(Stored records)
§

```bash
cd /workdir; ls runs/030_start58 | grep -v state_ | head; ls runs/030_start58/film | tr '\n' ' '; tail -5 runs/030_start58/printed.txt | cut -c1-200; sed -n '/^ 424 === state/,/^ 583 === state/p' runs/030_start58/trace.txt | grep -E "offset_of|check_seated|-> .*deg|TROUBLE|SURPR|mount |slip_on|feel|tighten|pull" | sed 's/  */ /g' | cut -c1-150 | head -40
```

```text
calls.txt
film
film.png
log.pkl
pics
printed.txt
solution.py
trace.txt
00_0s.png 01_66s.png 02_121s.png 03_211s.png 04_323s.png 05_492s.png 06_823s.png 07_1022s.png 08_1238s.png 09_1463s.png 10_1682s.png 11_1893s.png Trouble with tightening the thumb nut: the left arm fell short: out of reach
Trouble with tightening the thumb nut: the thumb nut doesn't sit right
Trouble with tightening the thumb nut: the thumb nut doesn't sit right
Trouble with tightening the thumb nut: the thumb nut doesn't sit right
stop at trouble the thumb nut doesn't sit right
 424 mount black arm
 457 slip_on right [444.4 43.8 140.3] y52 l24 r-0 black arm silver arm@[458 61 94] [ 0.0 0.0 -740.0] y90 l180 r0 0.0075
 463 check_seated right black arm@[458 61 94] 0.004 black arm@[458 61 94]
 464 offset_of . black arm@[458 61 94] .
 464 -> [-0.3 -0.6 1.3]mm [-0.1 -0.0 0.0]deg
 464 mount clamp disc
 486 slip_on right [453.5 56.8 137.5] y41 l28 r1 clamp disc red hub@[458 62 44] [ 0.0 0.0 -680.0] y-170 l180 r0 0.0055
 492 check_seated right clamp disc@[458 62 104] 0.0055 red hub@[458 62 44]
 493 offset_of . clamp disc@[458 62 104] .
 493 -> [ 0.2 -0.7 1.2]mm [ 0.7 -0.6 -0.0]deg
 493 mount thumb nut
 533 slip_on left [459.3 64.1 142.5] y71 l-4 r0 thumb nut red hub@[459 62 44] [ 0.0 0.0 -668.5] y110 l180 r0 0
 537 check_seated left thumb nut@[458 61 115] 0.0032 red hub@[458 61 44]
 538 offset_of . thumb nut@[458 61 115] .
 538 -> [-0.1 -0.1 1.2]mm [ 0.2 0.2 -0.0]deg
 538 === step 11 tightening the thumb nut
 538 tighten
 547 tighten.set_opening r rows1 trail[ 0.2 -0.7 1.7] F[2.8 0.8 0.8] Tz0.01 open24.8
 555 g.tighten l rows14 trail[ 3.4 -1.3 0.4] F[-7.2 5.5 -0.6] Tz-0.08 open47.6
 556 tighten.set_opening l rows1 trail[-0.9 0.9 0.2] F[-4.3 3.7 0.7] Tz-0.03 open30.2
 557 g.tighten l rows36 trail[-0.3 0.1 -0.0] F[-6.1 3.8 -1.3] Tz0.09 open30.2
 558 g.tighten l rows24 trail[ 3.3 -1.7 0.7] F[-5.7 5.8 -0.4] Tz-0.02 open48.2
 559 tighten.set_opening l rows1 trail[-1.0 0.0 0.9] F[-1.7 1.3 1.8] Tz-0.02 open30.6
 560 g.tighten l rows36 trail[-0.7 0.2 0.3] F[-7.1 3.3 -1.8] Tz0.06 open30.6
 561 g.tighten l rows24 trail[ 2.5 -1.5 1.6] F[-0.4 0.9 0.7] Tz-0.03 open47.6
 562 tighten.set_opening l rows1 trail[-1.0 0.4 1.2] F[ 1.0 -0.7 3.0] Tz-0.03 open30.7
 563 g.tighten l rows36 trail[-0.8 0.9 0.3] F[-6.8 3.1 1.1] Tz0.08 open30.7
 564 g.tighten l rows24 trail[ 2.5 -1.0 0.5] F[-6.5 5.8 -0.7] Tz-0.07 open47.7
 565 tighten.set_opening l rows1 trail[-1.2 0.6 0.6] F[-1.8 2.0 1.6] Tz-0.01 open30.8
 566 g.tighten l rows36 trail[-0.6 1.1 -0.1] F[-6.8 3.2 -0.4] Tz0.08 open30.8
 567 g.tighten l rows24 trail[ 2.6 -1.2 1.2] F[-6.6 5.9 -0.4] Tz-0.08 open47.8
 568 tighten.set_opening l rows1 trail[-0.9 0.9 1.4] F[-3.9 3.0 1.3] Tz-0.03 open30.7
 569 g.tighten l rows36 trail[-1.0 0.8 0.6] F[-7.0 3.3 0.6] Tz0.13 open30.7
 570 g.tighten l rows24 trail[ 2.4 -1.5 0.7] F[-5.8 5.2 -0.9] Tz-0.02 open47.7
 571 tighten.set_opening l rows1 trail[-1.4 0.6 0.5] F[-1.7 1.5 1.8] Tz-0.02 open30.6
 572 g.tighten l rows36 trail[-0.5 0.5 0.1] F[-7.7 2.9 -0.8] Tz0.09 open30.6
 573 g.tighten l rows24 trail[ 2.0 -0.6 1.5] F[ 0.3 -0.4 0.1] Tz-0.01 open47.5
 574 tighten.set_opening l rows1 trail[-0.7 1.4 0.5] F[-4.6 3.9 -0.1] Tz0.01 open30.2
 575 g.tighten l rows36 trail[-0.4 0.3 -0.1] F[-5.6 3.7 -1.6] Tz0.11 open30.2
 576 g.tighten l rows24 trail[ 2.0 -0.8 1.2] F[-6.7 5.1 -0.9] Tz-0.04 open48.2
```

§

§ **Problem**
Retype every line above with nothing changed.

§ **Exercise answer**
```bash
cd /workdir; ls runs/030_start58 | grep -v state_ | head; ls runs/030_start58/film | tr '\n' ' '; tail -5 runs/030_start58/printed.txt | cut -c1-200; sed -n '/^ 424 === state/,/^ 583 === state/p' runs/030_start58/trace.txt | grep -E "offset_of|check_seated|-> .*deg|TROUBLE|SURPR|mount |slip_on|feel|tighten|pull" | sed 's/  */ /g' | cut -c1-150 | head -40
```

```text
calls.txt
film
film.png
log.pkl
pics
printed.txt
solution.py
trace.txt
00_0s.png 01_66s.png 02_121s.png 03_211s.png 04_323s.png 05_492s.png 06_823s.png 07_1022s.png 08_1238s.png 09_1463s.png 10_1682s.png 11_1893s.png Trouble with tightening the thumb nut: the left arm fell short: out of reach
Trouble with tightening the thumb nut: the thumb nut doesn't sit right
Trouble with tightening the thumb nut: the thumb nut doesn't sit right
Trouble with tightening the thumb nut: the thumb nut doesn't sit right
stop at trouble the thumb nut doesn't sit right
 424 mount black arm
 457 slip_on right [444.4 43.8 140.3] y52 l24 r-0 black arm silver arm@[458 61 94] [ 0.0 0.0 -740.0] y90 l180 r0 0.0075
 463 check_seated right black arm@[458 61 94] 0.004 black arm@[458 61 94]
 464 offset_of . black arm@[458 61 94] .
 464 -> [-0.3 -0.6 1.3]mm [-0.1 -0.0 0.0]deg
 464 mount clamp disc
 486 slip_on right [453.5 56.8 137.5] y41 l28 r1 clamp disc red hub@[458 62 44] [ 0.0 0.0 -680.0] y-170 l180 r0 0.0055
 492 check_seated right clamp disc@[458 62 104] 0.0055 red hub@[458 62 44]
 493 offset_of . clamp disc@[458 62 104] .
 493 -> [ 0.2 -0.7 1.2]mm [ 0.7 -0.6 -0.0]deg
 493 mount thumb nut
 533 slip_on left [459.3 64.1 142.5] y71 l-4 r0 thumb nut red hub@[459 62 44] [ 0.0 0.0 -668.5] y110 l180 r0 0
 537 check_seated left thumb nut@[458 61 115] 0.0032 red hub@[458 61 44]
 538 offset_of . thumb nut@[458 61 115] .
 538 -> [-0.1 -0.1 1.2]mm [ 0.2 0.2 -0.0]deg
 538 === step 11 tightening the thumb nut
 538 tighten
 547 tighten.set_opening r rows1 trail[ 0.2 -0.7 1.7] F[2.8 0.8 0.8] Tz0.01 open24.8
 555 g.tighten l rows14 trail[ 3.4 -1.3 0.4] F[-7.2 5.5 -0.6] Tz-0.08 open47.6
 556 tighten.set_opening l rows1 trail[-0.9 0.9 0.2] F[-4.3 3.7 0.7] Tz-0.03 open30.2
 557 g.tighten l rows36 trail[-0.3 0.1 -0.0] F[-6.1 3.8 -1.3] Tz0.09 open30.2
 558 g.tighten l rows24 trail[ 3.3 -1.7 0.7] F[-5.7 5.8 -0.4] Tz-0.02 open48.2
 559 tighten.set_opening l rows1 trail[-1.0 0.0 0.9] F[-1.7 1.3 1.8] Tz-0.02 open30.6
 560 g.tighten l rows36 trail[-0.7 0.2 0.3] F[-7.1 3.3 -1.8] Tz0.06 open30.6
 561 g.tighten l rows24 trail[ 2.5 -1.5 1.6] F[-0.4 0.9 0.7] Tz-0.03 open47.6
 562 tighten.set_opening l rows1 trail[-1.0 0.4 1.2] F[ 1.0 -0.7 3.0] Tz-0.03 open30.7
 563 g.tighten l rows36 trail[-0.8 0.9 0.3] F[-6.8 3.1 1.1] Tz0.08 open30.7
 564 g.tighten l rows24 trail[ 2.5 -1.0 0.5] F[-6.5 5.8 -0.7] Tz-0.07 open47.7
 565 tighten.set_opening l rows1 trail[-1.2 0.6 0.6] F[-1.8 2.0 1.6] Tz-0.01 open30.8
 566 g.tighten l rows36 trail[-0.6 1.1 -0.1] F[-6.8 3.2 -0.4] Tz0.08 open30.8
 567 g.tighten l rows24 trail[ 2.6 -1.2 1.2] F[-6.6 5.9 -0.4] Tz-0.08 open47.8
 568 tighten.set_opening l rows1 trail[-0.9 0.9 1.4] F[-3.9 3.0 1.3] Tz-0.03 open30.7
 569 g.tighten l rows36 trail[-1.0 0.8 0.6] F[-7.0 3.3 0.6] Tz0.13 open30.7
 570 g.tighten l rows24 trail[ 2.4 -1.5 0.7] F[-5.8 5.2 -0.9] Tz-0.02 open47.7
 571 tighten.set_opening l rows1 trail[-1.4 0.6 0.5] F[-1.7 1.5 1.8] Tz-0.02 open30.6
 572 g.tighten l rows36 trail[-0.5 0.5 0.1] F[-7.7 2.9 -0.8] Tz0.09 open30.6
 573 g.tighten l rows24 trail[ 2.0 -0.6 1.5] F[ 0.3 -0.4 0.1] Tz-0.01 open47.5
 574 tighten.set_opening l rows1 trail[-0.7 1.4 0.5] F[-4.6 3.9 -0.1] Tz0.01 open30.2
 575 g.tighten l rows36 trail[-0.4 0.3 -0.1] F[-5.6 3.7 -1.6] Tz0.11 open30.2
 576 g.tighten l rows24 trail[ 2.0 -0.8 1.2] F[-6.7 5.1 -0.9] Tz-0.04 open48.2
```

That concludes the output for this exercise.